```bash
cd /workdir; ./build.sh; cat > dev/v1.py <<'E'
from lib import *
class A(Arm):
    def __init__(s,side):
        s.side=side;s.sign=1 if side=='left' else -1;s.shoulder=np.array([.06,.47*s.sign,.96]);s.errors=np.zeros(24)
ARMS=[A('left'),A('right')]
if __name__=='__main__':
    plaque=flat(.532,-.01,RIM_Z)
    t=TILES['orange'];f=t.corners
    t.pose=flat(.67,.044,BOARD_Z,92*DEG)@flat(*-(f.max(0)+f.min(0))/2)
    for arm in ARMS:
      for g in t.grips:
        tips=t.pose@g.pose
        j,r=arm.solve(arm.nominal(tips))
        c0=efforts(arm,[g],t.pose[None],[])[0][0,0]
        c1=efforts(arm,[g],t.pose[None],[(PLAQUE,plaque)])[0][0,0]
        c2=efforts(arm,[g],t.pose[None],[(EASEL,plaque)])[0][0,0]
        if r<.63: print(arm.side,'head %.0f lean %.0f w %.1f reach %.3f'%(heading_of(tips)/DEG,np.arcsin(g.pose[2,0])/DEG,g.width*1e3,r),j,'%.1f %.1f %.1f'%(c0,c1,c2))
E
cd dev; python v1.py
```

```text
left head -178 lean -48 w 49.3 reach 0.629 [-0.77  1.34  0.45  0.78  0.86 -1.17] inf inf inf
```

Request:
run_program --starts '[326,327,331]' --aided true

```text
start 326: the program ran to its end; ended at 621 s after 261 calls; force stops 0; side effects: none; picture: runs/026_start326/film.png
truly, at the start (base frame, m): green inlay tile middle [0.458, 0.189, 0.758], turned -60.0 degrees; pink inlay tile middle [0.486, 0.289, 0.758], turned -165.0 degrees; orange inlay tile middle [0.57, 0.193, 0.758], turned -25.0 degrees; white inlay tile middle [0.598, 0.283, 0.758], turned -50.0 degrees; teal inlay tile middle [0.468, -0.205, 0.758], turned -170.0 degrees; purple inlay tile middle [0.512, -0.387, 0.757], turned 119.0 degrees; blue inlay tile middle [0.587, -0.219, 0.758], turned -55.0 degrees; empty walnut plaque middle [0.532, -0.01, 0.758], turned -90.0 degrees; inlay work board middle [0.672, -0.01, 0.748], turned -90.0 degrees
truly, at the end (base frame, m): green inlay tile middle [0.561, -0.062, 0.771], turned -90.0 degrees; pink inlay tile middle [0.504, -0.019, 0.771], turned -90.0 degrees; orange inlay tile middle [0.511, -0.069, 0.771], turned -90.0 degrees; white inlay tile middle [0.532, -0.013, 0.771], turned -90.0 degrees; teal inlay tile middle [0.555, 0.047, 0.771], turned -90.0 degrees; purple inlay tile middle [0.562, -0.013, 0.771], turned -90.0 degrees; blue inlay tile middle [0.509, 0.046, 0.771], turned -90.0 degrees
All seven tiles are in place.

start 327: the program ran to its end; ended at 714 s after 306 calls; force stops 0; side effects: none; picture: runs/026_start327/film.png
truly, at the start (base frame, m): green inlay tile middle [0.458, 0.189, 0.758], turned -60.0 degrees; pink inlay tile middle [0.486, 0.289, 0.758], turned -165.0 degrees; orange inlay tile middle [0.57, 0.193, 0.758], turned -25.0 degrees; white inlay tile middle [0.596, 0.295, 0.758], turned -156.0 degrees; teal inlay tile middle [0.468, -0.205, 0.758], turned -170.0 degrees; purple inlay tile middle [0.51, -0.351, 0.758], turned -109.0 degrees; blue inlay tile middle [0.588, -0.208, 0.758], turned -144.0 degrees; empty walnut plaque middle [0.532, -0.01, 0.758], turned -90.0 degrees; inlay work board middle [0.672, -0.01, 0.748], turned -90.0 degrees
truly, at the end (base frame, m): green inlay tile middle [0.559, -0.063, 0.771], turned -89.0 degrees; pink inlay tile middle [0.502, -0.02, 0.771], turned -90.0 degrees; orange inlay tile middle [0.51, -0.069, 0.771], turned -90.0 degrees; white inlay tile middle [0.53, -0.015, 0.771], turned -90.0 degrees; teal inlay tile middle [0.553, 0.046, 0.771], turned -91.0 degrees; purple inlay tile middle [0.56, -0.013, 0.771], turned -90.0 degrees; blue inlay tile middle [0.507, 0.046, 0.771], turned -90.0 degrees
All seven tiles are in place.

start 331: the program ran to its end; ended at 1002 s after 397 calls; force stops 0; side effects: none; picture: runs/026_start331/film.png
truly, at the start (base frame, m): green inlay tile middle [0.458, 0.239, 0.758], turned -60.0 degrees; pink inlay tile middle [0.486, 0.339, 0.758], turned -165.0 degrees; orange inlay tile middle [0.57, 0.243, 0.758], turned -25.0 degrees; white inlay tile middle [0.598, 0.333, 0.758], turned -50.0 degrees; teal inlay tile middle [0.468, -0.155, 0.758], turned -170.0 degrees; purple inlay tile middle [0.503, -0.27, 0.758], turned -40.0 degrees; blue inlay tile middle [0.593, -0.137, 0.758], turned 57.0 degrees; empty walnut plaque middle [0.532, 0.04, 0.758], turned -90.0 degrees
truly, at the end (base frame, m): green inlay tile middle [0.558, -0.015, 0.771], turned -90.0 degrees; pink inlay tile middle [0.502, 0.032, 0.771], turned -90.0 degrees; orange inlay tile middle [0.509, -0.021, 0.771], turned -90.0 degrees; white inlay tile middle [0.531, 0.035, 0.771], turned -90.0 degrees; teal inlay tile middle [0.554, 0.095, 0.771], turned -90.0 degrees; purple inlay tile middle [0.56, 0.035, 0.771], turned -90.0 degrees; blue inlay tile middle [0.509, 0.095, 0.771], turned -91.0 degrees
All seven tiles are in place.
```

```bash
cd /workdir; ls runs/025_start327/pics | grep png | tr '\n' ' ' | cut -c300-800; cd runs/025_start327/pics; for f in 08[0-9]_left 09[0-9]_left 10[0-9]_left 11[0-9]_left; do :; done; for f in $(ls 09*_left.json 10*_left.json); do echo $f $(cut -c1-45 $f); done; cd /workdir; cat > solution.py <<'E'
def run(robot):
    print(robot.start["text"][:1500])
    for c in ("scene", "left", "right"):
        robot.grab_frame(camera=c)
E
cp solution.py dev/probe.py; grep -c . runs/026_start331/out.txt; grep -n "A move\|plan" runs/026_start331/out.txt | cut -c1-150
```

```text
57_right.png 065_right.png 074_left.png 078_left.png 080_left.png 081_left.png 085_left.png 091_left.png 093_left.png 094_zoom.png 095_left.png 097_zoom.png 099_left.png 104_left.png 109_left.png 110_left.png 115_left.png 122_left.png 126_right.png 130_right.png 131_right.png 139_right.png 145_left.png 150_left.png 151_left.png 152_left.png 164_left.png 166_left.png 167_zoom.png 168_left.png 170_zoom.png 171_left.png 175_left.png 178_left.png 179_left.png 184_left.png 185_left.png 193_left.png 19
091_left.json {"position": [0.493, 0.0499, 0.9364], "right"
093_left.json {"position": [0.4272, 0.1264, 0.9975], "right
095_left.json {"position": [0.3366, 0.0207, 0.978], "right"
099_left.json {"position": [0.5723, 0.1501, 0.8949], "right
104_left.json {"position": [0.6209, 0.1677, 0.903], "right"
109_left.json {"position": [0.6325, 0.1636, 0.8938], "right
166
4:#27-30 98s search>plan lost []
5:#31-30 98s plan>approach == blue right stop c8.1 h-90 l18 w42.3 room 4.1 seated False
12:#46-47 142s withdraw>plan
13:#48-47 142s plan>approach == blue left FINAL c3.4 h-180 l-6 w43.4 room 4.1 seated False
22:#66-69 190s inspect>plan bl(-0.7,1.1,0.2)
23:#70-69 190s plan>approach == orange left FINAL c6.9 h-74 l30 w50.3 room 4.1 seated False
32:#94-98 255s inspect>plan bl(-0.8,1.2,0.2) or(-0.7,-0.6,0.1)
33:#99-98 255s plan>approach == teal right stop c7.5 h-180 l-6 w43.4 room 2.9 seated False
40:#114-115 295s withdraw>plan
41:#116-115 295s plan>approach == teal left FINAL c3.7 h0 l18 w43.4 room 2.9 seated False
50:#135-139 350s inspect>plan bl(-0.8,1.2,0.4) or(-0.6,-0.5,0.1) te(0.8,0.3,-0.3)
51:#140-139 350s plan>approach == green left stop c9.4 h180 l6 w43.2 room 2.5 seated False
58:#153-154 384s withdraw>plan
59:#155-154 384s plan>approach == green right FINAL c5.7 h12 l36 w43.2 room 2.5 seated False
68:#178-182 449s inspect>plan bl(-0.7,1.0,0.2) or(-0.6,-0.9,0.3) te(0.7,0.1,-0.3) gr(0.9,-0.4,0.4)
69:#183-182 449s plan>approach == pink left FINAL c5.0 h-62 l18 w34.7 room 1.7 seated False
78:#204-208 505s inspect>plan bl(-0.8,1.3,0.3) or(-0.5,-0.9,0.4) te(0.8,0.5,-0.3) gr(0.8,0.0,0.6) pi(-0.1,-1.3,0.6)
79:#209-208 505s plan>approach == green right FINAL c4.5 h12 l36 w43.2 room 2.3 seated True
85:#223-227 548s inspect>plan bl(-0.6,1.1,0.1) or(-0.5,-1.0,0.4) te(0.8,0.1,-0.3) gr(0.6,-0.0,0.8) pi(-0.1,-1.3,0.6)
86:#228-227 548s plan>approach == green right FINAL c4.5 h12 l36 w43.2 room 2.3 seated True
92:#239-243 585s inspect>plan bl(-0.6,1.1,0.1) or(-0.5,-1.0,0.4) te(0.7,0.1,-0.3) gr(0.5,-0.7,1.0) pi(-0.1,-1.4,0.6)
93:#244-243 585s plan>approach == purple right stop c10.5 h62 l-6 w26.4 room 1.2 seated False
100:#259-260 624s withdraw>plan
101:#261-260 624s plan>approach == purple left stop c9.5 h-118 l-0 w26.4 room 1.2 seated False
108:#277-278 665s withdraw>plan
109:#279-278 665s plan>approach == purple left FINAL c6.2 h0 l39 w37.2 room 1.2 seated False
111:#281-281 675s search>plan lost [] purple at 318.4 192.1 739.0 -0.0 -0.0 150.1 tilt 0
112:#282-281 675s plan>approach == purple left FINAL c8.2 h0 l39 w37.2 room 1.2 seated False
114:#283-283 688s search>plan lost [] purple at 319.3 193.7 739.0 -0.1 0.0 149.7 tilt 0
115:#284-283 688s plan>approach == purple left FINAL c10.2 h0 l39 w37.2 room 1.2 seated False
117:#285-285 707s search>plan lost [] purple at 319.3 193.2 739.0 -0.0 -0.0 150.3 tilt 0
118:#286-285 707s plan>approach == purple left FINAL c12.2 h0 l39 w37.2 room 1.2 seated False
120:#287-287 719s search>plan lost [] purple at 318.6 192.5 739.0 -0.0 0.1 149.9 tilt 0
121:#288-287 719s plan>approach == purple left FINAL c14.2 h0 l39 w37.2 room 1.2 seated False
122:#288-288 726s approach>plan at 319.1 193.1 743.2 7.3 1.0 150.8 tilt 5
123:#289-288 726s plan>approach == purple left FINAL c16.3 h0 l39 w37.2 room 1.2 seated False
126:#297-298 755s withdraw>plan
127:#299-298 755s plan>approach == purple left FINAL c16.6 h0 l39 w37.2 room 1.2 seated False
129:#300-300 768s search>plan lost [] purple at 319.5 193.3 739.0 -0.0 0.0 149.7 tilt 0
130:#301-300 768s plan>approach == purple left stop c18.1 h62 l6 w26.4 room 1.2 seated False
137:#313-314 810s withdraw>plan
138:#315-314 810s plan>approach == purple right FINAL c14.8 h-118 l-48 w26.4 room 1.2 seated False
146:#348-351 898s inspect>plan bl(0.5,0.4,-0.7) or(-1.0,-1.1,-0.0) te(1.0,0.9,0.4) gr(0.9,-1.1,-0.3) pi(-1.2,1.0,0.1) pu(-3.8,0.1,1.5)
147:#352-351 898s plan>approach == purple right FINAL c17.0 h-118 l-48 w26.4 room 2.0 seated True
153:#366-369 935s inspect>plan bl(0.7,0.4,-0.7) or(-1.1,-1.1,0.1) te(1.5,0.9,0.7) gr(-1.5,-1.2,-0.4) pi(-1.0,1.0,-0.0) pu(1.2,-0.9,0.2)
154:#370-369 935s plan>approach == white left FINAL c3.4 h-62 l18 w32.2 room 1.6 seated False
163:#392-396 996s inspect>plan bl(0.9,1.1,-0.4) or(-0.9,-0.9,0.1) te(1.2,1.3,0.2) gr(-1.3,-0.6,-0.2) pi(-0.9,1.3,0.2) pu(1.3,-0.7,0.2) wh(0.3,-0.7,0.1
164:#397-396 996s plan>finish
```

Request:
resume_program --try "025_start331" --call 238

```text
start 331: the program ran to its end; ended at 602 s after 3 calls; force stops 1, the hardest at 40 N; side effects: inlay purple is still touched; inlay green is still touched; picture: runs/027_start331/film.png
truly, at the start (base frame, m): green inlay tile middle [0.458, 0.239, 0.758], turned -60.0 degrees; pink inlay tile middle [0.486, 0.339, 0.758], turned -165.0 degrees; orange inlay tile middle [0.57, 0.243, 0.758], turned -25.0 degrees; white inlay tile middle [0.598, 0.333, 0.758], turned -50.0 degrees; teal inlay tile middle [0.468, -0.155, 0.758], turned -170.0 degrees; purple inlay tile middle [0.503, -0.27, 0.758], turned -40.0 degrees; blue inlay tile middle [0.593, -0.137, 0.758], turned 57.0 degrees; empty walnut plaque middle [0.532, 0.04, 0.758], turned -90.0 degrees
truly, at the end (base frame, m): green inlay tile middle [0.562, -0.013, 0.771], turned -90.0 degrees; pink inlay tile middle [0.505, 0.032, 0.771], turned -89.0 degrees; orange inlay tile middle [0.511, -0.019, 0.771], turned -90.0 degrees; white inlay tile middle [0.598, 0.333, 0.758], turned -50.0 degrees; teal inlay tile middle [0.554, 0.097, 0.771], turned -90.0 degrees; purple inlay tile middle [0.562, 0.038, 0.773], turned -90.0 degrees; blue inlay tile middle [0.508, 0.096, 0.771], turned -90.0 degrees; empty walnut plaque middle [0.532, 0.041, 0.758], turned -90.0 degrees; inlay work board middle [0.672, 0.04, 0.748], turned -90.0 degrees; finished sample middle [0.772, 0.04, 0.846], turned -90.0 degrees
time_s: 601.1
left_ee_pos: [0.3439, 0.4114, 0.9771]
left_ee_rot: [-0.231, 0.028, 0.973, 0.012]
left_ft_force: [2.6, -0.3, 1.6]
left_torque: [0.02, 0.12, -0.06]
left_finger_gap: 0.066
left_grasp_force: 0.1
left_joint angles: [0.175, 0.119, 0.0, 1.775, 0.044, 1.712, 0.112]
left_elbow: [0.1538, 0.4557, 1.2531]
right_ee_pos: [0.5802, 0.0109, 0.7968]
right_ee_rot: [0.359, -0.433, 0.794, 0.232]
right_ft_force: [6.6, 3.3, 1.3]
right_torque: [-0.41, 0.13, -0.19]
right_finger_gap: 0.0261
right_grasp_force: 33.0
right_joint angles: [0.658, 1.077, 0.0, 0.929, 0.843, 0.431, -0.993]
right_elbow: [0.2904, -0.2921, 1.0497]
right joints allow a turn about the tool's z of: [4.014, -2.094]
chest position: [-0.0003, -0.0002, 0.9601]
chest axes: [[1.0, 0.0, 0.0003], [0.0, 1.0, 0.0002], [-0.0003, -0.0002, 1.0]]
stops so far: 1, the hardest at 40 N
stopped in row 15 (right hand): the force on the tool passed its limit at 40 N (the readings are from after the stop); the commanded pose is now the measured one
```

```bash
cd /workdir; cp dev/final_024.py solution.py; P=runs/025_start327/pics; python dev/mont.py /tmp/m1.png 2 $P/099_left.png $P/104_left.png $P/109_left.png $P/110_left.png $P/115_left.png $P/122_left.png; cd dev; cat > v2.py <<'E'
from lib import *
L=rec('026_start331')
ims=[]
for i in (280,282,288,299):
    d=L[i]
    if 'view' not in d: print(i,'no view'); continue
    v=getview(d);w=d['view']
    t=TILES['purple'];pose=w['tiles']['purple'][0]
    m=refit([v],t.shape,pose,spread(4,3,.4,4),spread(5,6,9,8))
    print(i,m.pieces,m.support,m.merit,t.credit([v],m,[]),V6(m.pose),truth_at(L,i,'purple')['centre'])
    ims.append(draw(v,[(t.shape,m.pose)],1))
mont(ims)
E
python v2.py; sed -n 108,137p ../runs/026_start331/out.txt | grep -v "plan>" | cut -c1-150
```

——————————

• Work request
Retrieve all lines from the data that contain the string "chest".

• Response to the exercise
chest position: [-0.0003, -0.0002, 0.9601]
chest axes: [[1.0, 0.0, 0.0003], [0.0, 1.0, 0.0002], [-0.0003, -0.0002, 1.0]]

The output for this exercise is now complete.